第23回 人間を把握する(5)
2018.04.24 山岡 俊樹 先生
我々の行動はそれを制約する存在によって影響される。この制約を知ることにより、我々の行動を構造的に把握することができる。この制約は道徳、宗教や社会の規範、あるいは物理的なものなどがあり、様々な視点から観察することができる。
今年4月に発売された野口悠紀雄著『「産業革命以前」の未来へ』、NHK出版新書で、新しい時代には企業の新陳代謝が必要で、我が国で起業が少ないのは社会の制度にあると看破している。特に、失敗したときの救済策がない。つまり、規制が多く、新しいことをやろうにもサポート体制が弱く、何もできないという状況を指摘している。
規則があるのは、その必然性があるためで、規制される方は大変だが、規制する方は基準があるので、それに従えばよい。単純な規制でも、場合によっては、時間が経過すると詳細な規制が追加され複雑化し、形式主義が形成されてゆく。法律や社内規則などは、時間が経過すると現状とそぐわなくなり、様々な軋轢や不便さを生じさせる。そのような状況を排除するには、我々の行動を制限させる規制を順次変えてゆく必要がある。
例えば、我々の身近な教育に関して、平等主義という形式主義があるようで、高校を2年で終えて大学受験したという例は一部あるが、飛び級に関して、あまり聞いたことがない。大学の方でも、一部あるが、ほとんどの学生は4年間で学業を終えている。能力ある学生は、このような縛りを無くし、早く社会に出て活躍してもらっても良いと思う。
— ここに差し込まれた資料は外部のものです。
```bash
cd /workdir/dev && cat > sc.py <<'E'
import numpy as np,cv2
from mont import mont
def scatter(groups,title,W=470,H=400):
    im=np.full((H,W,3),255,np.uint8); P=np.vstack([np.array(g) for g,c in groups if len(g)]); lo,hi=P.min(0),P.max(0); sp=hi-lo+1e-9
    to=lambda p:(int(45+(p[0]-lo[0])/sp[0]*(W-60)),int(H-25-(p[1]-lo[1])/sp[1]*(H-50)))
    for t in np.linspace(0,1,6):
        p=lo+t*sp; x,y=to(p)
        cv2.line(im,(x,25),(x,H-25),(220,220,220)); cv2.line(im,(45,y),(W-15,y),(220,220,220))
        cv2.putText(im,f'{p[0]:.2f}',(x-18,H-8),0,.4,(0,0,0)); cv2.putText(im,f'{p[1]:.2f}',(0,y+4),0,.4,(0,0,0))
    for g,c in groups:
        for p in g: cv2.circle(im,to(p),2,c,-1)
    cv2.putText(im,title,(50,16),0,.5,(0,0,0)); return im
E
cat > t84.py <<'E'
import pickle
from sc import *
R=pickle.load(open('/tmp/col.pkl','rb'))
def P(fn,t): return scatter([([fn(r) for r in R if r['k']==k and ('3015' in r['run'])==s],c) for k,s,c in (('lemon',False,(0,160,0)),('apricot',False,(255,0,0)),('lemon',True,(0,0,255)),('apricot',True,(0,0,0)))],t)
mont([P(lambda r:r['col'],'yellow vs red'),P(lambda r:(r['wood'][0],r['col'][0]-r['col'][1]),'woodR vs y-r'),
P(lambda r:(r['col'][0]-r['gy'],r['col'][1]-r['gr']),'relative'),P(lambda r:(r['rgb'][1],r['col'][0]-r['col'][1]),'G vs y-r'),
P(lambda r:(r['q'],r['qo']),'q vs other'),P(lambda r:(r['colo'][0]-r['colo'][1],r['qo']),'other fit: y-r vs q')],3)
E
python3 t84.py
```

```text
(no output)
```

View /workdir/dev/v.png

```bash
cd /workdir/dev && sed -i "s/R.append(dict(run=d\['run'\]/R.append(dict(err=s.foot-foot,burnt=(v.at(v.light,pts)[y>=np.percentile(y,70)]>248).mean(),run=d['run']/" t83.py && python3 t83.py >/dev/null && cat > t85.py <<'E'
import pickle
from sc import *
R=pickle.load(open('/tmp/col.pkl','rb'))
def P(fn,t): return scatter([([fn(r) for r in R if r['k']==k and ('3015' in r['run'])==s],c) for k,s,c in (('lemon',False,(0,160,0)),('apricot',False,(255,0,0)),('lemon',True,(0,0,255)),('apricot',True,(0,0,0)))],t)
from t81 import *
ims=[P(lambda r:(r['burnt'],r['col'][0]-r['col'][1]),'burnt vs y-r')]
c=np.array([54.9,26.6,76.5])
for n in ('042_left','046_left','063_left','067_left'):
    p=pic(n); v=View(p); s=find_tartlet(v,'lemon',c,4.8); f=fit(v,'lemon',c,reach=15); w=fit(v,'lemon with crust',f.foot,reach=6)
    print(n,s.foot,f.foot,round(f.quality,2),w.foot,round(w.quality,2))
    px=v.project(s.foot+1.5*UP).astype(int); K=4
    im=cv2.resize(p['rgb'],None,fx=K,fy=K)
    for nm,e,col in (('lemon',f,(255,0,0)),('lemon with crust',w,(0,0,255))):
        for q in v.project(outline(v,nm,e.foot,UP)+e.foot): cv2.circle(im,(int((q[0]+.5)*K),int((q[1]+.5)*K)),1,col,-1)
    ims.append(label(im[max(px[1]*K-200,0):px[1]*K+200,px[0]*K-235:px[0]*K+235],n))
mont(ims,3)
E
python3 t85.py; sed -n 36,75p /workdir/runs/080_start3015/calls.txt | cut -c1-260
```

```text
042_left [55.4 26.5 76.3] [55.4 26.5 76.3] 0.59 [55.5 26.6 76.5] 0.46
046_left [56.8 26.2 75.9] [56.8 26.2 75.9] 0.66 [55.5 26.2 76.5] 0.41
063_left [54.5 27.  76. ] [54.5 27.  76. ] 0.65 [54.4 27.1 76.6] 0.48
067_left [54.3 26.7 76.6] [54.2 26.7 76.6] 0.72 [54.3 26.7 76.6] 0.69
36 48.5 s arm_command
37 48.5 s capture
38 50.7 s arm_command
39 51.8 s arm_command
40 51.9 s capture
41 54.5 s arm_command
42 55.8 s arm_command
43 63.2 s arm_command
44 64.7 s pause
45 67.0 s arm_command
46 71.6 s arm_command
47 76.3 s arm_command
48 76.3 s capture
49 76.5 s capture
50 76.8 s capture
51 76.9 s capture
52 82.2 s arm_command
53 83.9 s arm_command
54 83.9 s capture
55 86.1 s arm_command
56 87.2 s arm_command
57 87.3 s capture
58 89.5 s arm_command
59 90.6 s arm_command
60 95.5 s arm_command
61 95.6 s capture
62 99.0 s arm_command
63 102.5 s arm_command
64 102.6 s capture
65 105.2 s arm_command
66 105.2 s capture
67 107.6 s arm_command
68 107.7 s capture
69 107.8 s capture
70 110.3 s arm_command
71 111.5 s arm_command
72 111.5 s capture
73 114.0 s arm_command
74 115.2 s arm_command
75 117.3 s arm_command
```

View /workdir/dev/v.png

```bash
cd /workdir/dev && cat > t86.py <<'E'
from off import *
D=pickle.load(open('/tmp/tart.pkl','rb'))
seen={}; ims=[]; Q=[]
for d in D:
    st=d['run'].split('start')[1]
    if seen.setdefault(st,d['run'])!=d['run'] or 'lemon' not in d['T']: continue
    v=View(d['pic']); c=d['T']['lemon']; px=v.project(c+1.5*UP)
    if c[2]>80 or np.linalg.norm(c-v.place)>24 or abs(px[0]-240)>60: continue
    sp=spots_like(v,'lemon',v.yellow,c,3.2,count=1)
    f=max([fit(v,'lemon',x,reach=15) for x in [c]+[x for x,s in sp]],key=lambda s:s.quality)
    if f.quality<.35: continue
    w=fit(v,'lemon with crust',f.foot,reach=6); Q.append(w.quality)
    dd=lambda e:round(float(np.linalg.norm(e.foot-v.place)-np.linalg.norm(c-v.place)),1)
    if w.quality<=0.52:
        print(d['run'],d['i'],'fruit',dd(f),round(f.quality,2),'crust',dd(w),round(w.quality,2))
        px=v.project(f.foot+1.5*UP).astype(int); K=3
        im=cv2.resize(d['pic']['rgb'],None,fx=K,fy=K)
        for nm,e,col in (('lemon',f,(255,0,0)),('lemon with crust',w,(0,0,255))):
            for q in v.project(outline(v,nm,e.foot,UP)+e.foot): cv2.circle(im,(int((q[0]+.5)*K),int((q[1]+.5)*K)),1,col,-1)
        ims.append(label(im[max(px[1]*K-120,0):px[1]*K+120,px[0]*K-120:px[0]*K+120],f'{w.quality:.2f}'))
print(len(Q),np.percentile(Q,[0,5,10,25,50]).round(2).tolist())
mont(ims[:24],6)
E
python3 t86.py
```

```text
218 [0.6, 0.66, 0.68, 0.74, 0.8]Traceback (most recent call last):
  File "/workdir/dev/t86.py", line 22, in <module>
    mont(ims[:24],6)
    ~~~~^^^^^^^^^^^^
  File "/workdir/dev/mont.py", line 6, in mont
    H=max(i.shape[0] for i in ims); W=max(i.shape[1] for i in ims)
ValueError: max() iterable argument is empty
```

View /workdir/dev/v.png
ハンセン病患者隔離、サリドマイド事件や公害病などの社会問題は、規制の認識の仕方に問題の根底が見え隠れする。このような大きな社会問題でなくとも、我々の身の回りのことでも様々な制約がある。例えば、賃貸住宅の場合の更新料。慣習らしいのだが、なぜ、このようなシステムなのかよくわからない。
様々な規制は、できた当時は合理的な理由に基づくものであっても、時代とともに現状とのズレが生じる。それを明確にするために、その規制の趣旨を明確にしておく必要がある。それが明確になっていないと形式主義の陥穽に陥りやすい。形式のみが独り歩きをし、その理由が分からないまま無駄な時間を費やすということになる。我々の身の回りにある存在理由が不明の形式が我々を縛っている状況を観察したらどうだろうか?
意外と新たな認識を得ることができるかもしれない。
※先生のご所属は執筆当時のものです。